Uma pandemia de fake news
Um estudo acerca da divulgação de notícias falsas no Brasil, seu impacto no combate à pandemia e no ordenamento jurídico pátrio.
quinta-feira, 22 de abril de 2021
Atualizado às 13:21
A pandemia do coronavírus impactou a nossa sociedade de forma profunda e completamente imprevisível, motivo pelo qual estudiosos da própria Organização Mundial de Saúde (OMS) têm sustentado que seus reflexos ainda serão sentidos nas próximas décadas¹. Inclusive, impende asseverar que tais sequelas não se resumem ao âmbito de saúde. Por esse motivo, demandam um esforço mútuo da ciência, da política e, até mesmo, da justiça. Afinal, conforme a doença foi se instalando, houve uma outra infestação que a acompanhou: as fake news.
Nossas "velhas" conhecidas nessa era digital, as fake news podem ser definidas como "histórias falsas que parecem ser notícias, espalhadas na internet ou através do uso de outras mídias, geralmente criadas para influenciar visões políticas ou como brincadeiras"². Em outras palavras, são nada mais do que um artifício para ludibriar o leitor a crer naquilo que o locutor deseja, seja uma situação inexistente, meramente tirada de contexto ou deliberadamente exagerada.
Geralmente muito veiculadas em época de eleições, as fake news tendem a direcionar a opinião popular num determinado viés, através da disseminação rápida promovida pelas redes sociais, com o intuito de inflamar os sentimentos da população para benefício de alguém ou algum grupo. Na pandemia, porém, vimos uma nova 'cepa' de notícias falsas, relacionadas à área da saúde, às vacinas, e aos medicamentos que faziam parte (ou não) do tratamento da doença; em suma, diversas narrativas com a intenção de moldar a visão popular acerca da pandemia.
Mas a questão que fica é: como o ordenamento jurídico brasileiro trata destas notícias falsas e daqueles que as criam e propagam?

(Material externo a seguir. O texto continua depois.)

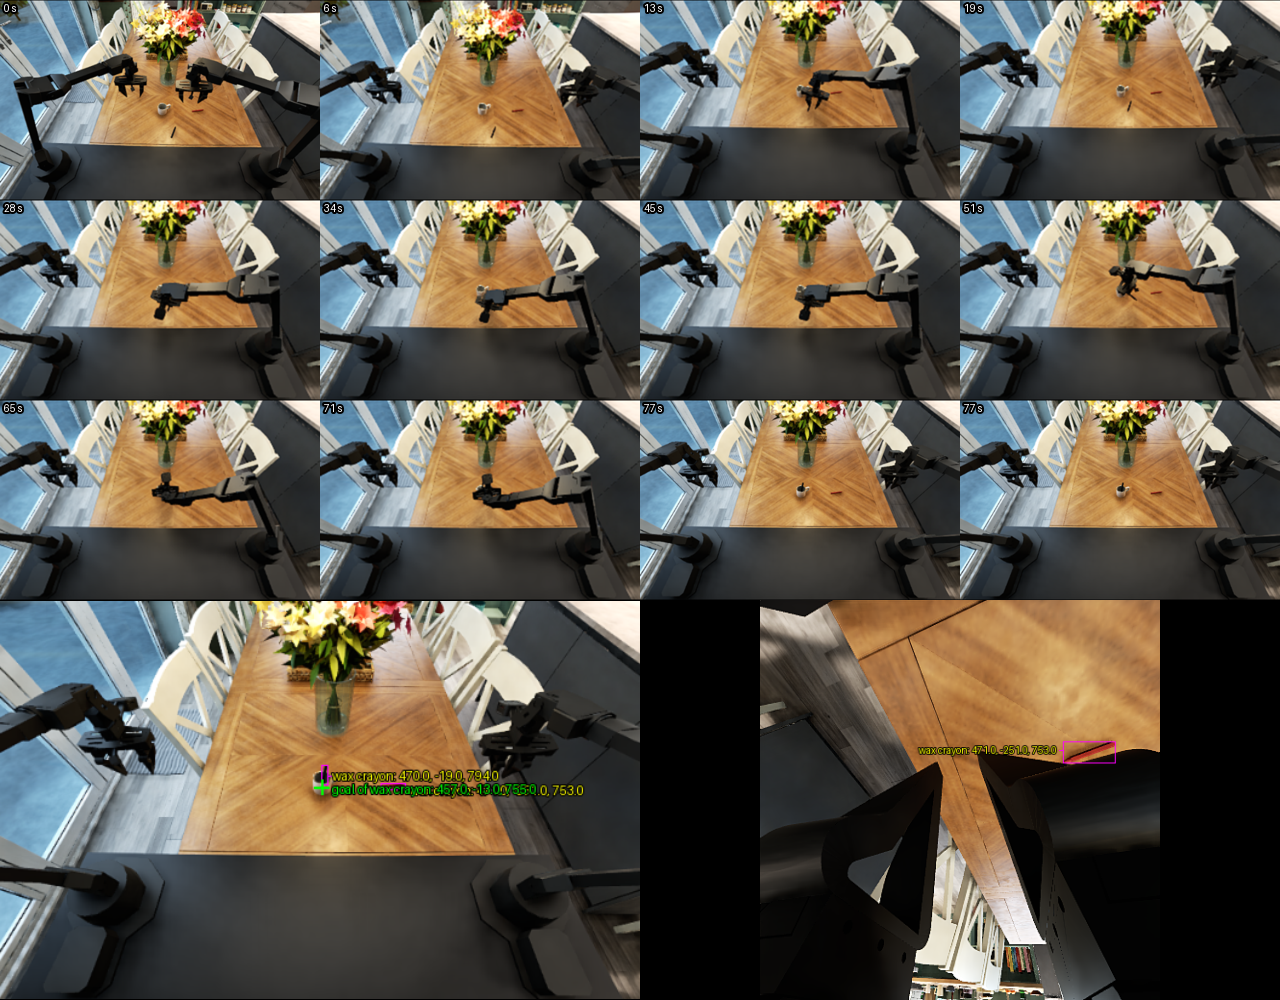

Para solucionar essa indagação, é vital pontuar, em um primeiro momento, que as Fake News detêm capacidade de influenciar nos mais diversos aspectos da vida social. Afinal, não apenas podem prejudicar a honra de alguém perante seu meio social de convivência, como também podem influenciar em escolhas ou resultados. Podem influir, ainda, na opinião pública acerca da adoção de determinada conduta, como tem ocorrido quanto à negligência por parte de determinados cidadãos na escolha por não tomar as vacinas de imunização do Sars-CoV-2 e até mesmo fazer campanha contra o uso destas vacinas, geralmente tendo por base premissas falhas ou falaciosas e sem qualquer embasamento científico.
Tamanha sua complexidade que é possível vislumbrar que os mais diversos ramos do direito já buscaram meios de coibir a propagação de notícias falsas, como veremos a seguir. De fato, parece-nos vital um diálogo interdisciplinar, porquanto a veiculação digital e seu compartilhamento dar-se-ão de forma extremamente veloz, dificultando a restauração do status quo ante, o que torna imprescindível que haja uma maior quantidade de técnicas de prevenção e repressão por parte do sistema jurídico.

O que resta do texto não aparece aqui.